The Prize of Delayed Gratification


The Prize of Delayed Gratification

It’s that time of the year once again. Most companies have ended their fiscal years and gave performance bonus to most of their employees. Employees were awashed with cash and they were very happy thinking of where to spend it since they worked hard to earn it. Are they going to buy new clothes, new gadgets, or go to their next vacation destination?

Most people have ‘one-day millionaire’ mindset. That is, when they got a windfall of money such as getting a bonus from their jobs or winning a lottery, they get to spend it all for instant gratification buying their wants. They always say to live life to the fullest because we’ll never know when we will die. They are trapped in the so-called Income Trap.

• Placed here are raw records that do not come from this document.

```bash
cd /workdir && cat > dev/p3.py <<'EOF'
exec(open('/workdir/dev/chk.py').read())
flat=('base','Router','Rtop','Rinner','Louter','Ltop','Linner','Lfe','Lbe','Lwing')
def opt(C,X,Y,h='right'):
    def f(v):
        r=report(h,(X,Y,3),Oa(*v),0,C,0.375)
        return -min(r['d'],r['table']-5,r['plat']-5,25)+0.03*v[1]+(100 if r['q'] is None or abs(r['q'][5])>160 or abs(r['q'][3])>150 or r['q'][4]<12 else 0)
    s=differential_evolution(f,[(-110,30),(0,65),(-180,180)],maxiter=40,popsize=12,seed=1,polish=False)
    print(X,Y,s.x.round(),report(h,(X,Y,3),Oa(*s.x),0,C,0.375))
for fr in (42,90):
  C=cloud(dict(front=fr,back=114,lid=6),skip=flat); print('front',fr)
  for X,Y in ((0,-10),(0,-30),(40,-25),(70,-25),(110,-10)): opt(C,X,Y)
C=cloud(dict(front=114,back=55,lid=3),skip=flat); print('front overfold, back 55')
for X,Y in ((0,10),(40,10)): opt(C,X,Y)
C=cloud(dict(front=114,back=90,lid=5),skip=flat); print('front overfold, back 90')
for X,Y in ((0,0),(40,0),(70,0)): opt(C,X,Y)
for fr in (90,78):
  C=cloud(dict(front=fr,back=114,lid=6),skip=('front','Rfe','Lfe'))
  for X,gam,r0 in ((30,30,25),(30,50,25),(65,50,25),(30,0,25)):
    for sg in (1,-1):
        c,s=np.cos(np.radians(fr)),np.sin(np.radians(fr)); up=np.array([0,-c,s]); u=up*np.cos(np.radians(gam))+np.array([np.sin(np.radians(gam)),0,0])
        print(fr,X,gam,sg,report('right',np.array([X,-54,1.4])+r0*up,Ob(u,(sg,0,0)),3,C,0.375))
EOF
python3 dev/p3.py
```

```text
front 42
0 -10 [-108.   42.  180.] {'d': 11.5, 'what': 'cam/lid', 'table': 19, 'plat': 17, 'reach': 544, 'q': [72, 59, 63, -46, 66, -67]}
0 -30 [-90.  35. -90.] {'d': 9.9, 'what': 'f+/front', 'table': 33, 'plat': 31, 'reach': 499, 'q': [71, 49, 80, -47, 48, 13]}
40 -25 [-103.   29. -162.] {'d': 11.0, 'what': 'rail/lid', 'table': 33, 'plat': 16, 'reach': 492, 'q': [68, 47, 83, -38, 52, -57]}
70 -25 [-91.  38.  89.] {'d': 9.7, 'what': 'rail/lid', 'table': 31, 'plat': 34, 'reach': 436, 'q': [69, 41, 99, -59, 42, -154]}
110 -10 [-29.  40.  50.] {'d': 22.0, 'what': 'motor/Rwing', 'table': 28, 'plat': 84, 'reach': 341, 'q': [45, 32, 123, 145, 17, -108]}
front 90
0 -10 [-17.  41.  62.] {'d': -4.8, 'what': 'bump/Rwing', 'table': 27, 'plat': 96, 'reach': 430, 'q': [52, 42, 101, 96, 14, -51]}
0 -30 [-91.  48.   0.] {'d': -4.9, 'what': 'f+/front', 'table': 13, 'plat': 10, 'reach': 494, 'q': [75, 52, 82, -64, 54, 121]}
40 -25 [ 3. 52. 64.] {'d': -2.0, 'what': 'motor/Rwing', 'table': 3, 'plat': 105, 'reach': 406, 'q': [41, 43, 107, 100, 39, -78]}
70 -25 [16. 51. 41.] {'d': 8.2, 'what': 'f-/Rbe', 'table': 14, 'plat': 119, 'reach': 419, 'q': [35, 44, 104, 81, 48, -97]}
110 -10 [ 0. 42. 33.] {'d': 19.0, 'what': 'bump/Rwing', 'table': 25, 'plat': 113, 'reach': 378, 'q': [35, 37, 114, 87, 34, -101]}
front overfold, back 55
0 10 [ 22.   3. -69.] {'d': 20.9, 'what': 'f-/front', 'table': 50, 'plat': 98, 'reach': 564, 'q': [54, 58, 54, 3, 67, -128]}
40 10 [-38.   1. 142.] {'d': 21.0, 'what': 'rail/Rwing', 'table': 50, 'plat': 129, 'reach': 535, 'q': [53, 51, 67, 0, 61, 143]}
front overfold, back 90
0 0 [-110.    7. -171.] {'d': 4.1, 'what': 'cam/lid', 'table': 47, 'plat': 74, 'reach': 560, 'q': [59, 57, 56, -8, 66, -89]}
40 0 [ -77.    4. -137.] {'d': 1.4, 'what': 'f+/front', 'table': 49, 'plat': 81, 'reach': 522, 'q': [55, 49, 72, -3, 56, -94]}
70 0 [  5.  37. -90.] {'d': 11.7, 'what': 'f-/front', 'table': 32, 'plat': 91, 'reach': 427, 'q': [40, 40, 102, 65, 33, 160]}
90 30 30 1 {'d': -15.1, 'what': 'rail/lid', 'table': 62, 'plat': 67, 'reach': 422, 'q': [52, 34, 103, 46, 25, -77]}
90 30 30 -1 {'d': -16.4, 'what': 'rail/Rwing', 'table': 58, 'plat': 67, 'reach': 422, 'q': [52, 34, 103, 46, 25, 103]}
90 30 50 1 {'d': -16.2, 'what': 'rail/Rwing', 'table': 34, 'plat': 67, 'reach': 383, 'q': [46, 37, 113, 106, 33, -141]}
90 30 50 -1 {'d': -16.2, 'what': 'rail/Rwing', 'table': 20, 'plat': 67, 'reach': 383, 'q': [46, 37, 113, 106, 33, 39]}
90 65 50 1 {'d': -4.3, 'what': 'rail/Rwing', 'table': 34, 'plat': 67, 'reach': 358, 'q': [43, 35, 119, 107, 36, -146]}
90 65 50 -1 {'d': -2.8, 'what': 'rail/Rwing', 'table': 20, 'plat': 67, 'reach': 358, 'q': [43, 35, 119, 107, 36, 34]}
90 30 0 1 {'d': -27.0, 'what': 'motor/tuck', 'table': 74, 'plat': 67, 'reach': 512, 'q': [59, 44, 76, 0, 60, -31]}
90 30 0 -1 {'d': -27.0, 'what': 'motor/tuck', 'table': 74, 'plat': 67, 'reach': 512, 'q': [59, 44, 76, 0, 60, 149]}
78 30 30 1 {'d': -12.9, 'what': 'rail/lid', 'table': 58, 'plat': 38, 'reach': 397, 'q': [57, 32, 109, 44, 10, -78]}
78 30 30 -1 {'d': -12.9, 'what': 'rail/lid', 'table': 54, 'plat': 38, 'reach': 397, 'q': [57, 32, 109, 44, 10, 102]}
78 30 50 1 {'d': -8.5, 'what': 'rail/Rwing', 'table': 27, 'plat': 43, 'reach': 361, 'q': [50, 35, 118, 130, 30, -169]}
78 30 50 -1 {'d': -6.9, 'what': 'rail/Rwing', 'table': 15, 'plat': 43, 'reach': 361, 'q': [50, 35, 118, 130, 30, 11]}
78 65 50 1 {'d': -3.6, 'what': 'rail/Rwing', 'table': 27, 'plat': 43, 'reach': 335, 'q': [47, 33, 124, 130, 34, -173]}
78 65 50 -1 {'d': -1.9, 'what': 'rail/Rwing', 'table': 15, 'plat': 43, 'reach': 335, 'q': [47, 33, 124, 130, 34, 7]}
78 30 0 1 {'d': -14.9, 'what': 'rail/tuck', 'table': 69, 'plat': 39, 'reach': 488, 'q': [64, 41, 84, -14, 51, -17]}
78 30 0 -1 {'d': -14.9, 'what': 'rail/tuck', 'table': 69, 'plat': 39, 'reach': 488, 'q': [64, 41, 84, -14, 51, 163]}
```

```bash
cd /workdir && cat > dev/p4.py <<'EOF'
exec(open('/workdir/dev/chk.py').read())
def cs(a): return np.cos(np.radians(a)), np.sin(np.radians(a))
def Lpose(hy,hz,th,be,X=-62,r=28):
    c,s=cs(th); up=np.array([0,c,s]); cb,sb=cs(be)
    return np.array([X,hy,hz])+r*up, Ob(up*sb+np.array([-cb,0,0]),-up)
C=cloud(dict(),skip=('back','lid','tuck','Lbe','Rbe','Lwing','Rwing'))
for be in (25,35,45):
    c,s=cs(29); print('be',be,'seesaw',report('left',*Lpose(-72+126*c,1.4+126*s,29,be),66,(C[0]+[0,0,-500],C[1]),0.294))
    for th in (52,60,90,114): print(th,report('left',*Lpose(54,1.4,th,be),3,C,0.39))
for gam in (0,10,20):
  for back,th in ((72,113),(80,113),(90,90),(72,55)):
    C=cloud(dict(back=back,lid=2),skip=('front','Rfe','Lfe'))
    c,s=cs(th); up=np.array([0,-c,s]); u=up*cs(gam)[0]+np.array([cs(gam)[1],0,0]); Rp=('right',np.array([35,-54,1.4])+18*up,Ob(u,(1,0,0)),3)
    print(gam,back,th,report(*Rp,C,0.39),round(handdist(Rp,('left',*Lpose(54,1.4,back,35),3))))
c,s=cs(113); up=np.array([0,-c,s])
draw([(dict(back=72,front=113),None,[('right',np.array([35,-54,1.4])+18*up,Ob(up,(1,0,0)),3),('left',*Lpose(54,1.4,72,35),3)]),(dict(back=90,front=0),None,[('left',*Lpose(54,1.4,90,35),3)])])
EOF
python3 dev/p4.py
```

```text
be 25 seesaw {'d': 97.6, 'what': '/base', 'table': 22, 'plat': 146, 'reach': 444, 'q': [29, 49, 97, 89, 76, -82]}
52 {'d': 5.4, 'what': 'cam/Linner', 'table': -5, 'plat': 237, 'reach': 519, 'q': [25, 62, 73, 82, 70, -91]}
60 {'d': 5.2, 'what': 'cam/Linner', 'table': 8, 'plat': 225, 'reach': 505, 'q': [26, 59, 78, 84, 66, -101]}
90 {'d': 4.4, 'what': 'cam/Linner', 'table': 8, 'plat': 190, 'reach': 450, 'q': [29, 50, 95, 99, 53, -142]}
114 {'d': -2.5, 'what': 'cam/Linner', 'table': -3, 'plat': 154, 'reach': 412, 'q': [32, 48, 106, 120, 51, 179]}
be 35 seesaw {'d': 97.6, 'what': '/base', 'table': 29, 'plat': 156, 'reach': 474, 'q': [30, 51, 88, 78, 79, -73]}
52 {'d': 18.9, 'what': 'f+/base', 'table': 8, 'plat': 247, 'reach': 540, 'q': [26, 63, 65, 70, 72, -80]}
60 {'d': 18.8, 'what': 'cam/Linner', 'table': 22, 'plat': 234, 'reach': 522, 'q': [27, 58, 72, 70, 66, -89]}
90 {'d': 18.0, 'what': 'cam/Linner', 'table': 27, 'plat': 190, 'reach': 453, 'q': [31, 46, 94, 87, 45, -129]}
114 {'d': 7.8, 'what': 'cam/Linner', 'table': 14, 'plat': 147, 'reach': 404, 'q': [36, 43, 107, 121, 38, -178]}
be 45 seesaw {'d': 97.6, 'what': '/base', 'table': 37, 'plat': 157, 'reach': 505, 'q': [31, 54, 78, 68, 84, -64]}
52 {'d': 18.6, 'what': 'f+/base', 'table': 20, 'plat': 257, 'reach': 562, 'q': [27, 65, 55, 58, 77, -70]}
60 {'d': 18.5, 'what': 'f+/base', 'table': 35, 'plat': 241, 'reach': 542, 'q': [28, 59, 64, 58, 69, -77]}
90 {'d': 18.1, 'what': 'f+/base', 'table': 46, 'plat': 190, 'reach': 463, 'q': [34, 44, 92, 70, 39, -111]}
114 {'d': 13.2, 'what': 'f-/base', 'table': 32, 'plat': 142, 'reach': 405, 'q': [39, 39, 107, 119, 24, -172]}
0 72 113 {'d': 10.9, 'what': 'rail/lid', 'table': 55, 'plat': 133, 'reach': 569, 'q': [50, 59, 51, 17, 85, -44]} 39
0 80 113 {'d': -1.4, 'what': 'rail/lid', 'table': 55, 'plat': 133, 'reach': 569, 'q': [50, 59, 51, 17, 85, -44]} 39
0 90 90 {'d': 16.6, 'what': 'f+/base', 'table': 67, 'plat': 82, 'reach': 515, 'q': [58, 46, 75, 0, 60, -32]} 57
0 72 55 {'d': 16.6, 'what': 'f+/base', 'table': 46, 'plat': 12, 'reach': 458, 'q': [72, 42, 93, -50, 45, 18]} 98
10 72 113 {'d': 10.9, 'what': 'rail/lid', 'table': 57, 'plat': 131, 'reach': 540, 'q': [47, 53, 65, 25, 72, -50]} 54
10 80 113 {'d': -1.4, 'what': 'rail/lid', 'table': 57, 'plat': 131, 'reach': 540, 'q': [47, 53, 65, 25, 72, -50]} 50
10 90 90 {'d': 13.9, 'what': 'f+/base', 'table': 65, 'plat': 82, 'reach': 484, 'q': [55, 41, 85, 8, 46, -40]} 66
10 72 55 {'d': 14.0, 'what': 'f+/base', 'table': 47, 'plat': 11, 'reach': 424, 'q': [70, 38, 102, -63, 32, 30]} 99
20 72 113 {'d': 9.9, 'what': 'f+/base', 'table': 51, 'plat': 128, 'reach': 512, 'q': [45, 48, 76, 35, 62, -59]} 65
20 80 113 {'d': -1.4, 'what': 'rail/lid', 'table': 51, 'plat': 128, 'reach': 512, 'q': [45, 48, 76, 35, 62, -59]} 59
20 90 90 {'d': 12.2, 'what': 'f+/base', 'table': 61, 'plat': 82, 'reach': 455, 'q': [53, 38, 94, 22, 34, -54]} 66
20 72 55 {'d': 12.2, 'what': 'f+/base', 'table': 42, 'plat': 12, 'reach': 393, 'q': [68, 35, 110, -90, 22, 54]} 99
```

They keep on upgrading their gadgets, cars, and houses without how much family time they are trading off in order to earn the money they used to buy these things. It’s really sad when I see people who spend only the last one to two hours of every week day with the spouse and kids because they have to go to work early. They can’t even spend an hour in the morning with their spouse and kids because all of them have to rush to work.

These are all the repercussions of keeping up with instant gratification, of keeping up with the lifestyle that you don’t really need. In the end, they don’t have savings and they are trapped to work for the rest of their lives to earn a continuous income for their day-to-day expenses leaving no fund for their retirement during their golden years.

What if instead of buying new gadgets and cars that depreciate value over time, you end up buying assets that appreciate value over time?

Delayed Gratification

Instant Gratification vs. Delayed Gratification

Just like a tree that takes time in order to bear fruits, your wealth also takes time in order to grow. Having said that, the best thing that you can do is to start as early as you can.

Given the two options below, which one would you choose? Option A is “sacrifice now and enjoy later” delaying gratification. Option B is “enjoy now and sacrifice later”. Given the same rate of interest, you would notice that for option A, a person who invested 35,000 for 6 years or a total of 210,000, he would have much than a person who started investing the same amount 5 years later and continued investing the same amount until the age of 50.

Instant Gratification versus Delayed Gratification

The “I Have No Time”

When you’re 20, you had your first job and lived the life you want. Gimmicks and everything…. Someone approached you and convinced you to start your savings and investments for yourself and start educating yourself financially. You said: “Maybe Next Time, I want to enjoy life!”

When you’re 30, you had your family, your wife and two kids. Someone approached you and convinced you to start your savings and investments for yourself and start educating yourself financially. You said: “Maybe Next Time, my budget is not enough for my family and myself.”

When you’re 40, someone approached you and convinced you to start your savings and investments for yourself and start educating yourself financially. You said: “Maybe Next Time, my children are going to college.”

When you’re 50, you are retired. Someone approached you and convinced you to start your savings and investments for yourself and start educating yourself financially. Again, you said: “Maybe Next Time, my retirement fund is enough for me.”

When you’re 60, you are now broke and you’re sick. You approached someone and said: “Is there something that i can do to start a business? I also need a savings for me and my family. That someone said: ” I’m sorry my friend but i think you’re no longer qualified. You should have started sooner.

Just like contests where we could win prizes, delaying gratification has also a prize at stake and that is a great future for yourself and your family. In contests, you’re a potential winner but in delaying gratification, you’re a sure winner!

It’s perfectly okay to live life to the fullest, but I believe recklessly spending most of one’s money for instant gratification to “live life to the fullest” is foolish. It’s common to hear those that are for instant gratification say that we never know when we will die.

On the other hand, what if we end up living up to eighty, ninety, or even a hundred years old and yet lived most of it in dire need of money? The key action is a balancing act where we still need to reward ourselves a bit without spending too much money sacrificing our financial future.


Tyrone is a passionate financial literacy advocate. He started this blog on November 2008 when he watched The Secret which talked about Law of Attraction because he wanted to become a millionaire and wanted to know how a millionaire acts. At the age of 26, he achieved his first million. To find out more about him, click here or follow him at Instagram

7 responses on “The Prize of Delayed Gratification

  1. The beauty of delayed gratification is that it’s having faith to your investment vehicles. On the flip side, it’s the pain of deferring wants that discourages to do it.

  2. Hello!

    I am 21 years old and I have just graduated college. I have a little bit of money saved up. My financial goal is to be able to save enough for masters abroad in the next 5 years. Is it wise for me to invest in shares of stocks (ie. Jollibee) right now to achieve my financial goal?